A social media campaign promoting educational videos proved efficient and cost-effective, and similar campaigns will be useful for quality improvement projects directed toward medical trainees.

That’s the message from “A social media campaign to promote safe technique in femoral access,” which will be presented during the Vascular Quality Initiative (VQI) annual meeting from 11:05–11:15 a.m. Wednesday in National Harbor 2/3, site of the 2023 Vascular Annual Meeting (VAM).

Cassius I. Ochoa Chaar, MD, MS, of the Division of Vascular Surgery and Endovascular Therapy at Yale University School of Medicine, and Joshua J. Huttler, BA, and MD candidate, also of Yale University School of Medicine will present the campaign and its conclusions.

The effort grew out of an objective to “standardize access protocol and reduce access-relating bleeding complications,” according to the authors.
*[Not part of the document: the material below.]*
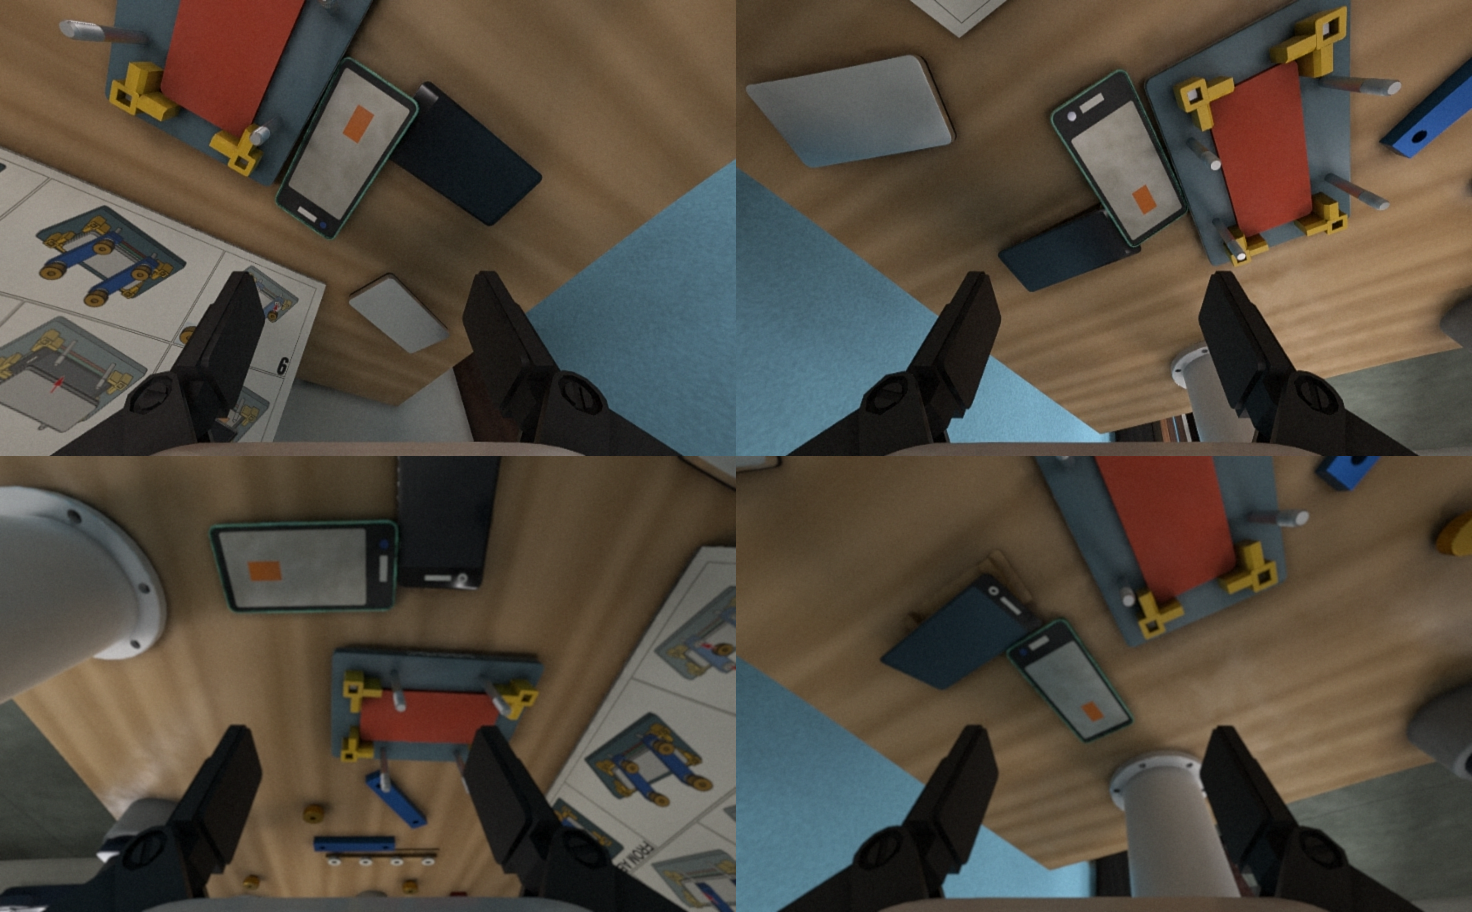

Issues included department differences in femoral access technique and a cadaveric groin dissection study that showed significant anatomic variation in anatomy.

The team created the “No Guess with Access” quality improvement campaign, which included surveys, posters, teaching sessions, the Yale School of Medicine newsletter, an instructional video on “optimal femoral access corrects anatomical error” and the social medica campaign on Twitter and YouTube.

The “No Guess with Access” training video was posted on YouTube; links on social media publicized it, calling the video “an essential training video for all endovascular specialists for safe femoral access techniques.” The social media campaign included 16 weeks of paid advertising on Twitter, targeting health care professionals, specifically medical trainees.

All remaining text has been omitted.